Migrantes encuentran en Tijuana el lugar idóneo para entrelazar sus vidas en matrimonio
Migrantes que han sido desplazados de sus hogares y otros tantos que dejaron atrás sus vidas para emprender nuevos rumbos, encontraron en Tijuana el lugar idóneo para formalizar sus relaciones de amor y entrelazar sus vidas en matrimonio. EFE/Joebeth Terriquez




Tijuana.

Migrantes que han sido desplazados de sus hogares y otros tantos que dejaron atrás sus vidas para emprender nuevos rumbos, encontraron en Tijuana el lugar idóneo para formalizar sus relaciones de amor y entrelazar sus vidas en matrimonio, bajo el marco de la celebración del Día del Amor y la Amistad este 14 de febrero.

Este miércoles, el Ayuntamiento de Tijuana realizó la tradicional ceremonia de bodas colectivas aprovechando el detalle del día, a la que acudieron más de mil parejas de diversos sectores de la sociedad, entre las que se destacaron cuatro parejas de migrantes, unos que están de paso en la ciudad y otros que llegaron para quedarse.

Matrimonio permite arropar a menores

Enrique Lucero Vázquez, director municipal de Atención al Migrante en Tijuana, compartió entre las cuatro parejas, tres de ellas son de personas mexicanas, originarias del estado de Michoacán, oeste de México, quienes están en condición de desplazadas por la violencia, además de otra pareja de inmigrantes que solicitó el apoyo de las autoridades.

Refirió que, en el caso de las parejas de desplazados, decidieron formalizar su relación sentimental en la ciudad porque en algunos de ellos la familia no está legalmente constituida.

Es decir, que algunos adultos no son los padres de los menores y si entran de tal manera a Estados Unidos mediante proceso de asilo hay el riesgo de que los separen.

“De ahí la importancia de que esa familia vaya legalmente conformada a la hora de ingresar (a EE.UU.) y que lo puedan hacer todos con el mismo proceso de solicitud de asilo mediante la aplicación CBP-One”, dijo.

El funcionario destacó que, quizá por obvias razones en su estado de origen, no pudieron formalizar sus relaciones de familia, por lo que aprovecharon estar en Tijuana durante esta fecha y con esta posibilidad y facilidades que brindan las autoridades en las bodas colectivas, las cuales los exenta de pagos.

Lucero Vázquez aprovechó para resaltar que los desplazados internos originarios de los estados de Michoacán, Guerrero, Chiapas, Guanajuato y Jalisco son la migración que más ha llegado a Tijuana buscando asilo en Estados Unidos y que mayoritariamente habitan los albergues en la ciudad.

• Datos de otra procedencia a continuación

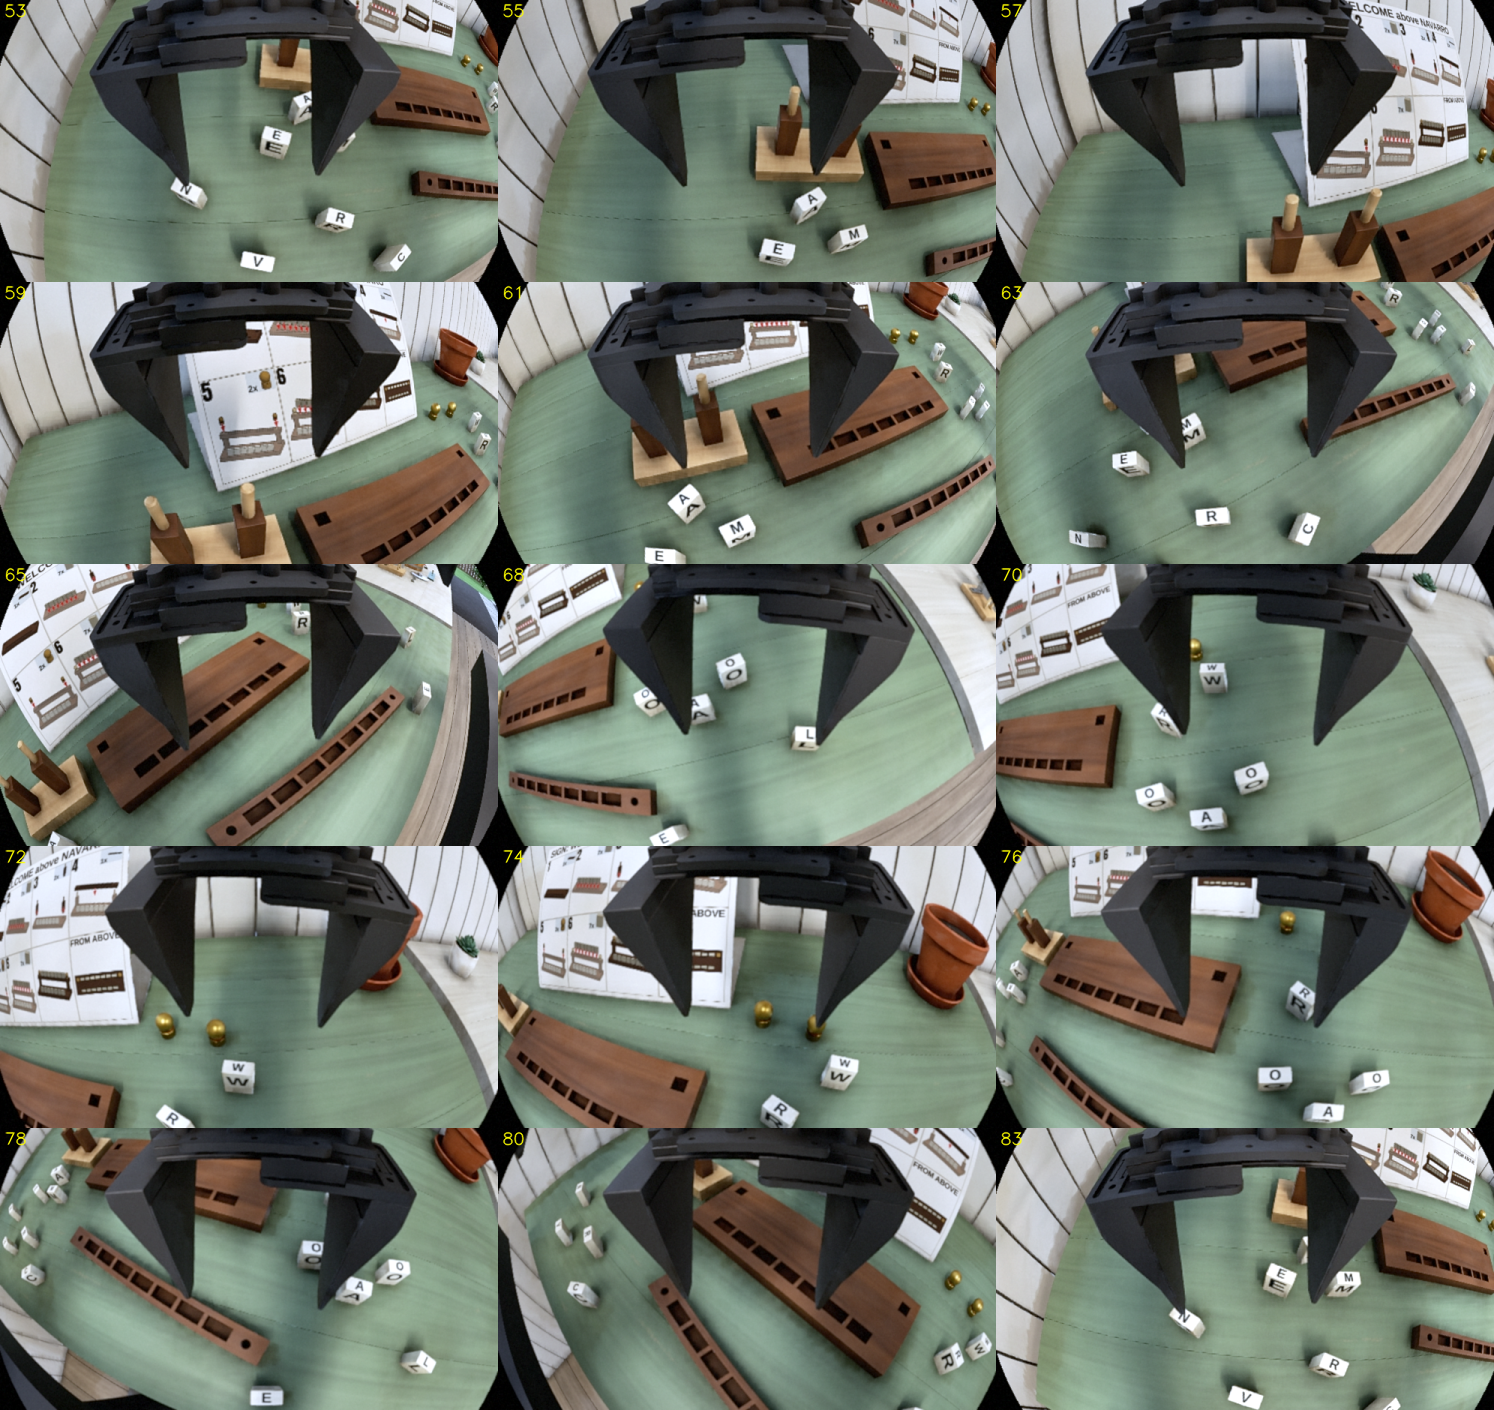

Las redes sociales los conectó y Tijuana selló su amor 

 Las tres parejas de personas desplazadas se abstuvieron de compartir sus historias o dar declaraciones a los medios, argumentando el temor por las amenazas que traen a cuestas y el hecho de que los pueda dejar en una situación de mayor peligro.

Sin embargo, la otra pareja de inmigrantes que también unió sus vidas contó una historia muy peculiar, pues se conocieron a través de Facebook estando a miles de kilómetros de distancia, y fue en Tijuana donde se encontraron en persona y donde decidieron darle formalidad a su amor uniendo sus vidas en matrimonio.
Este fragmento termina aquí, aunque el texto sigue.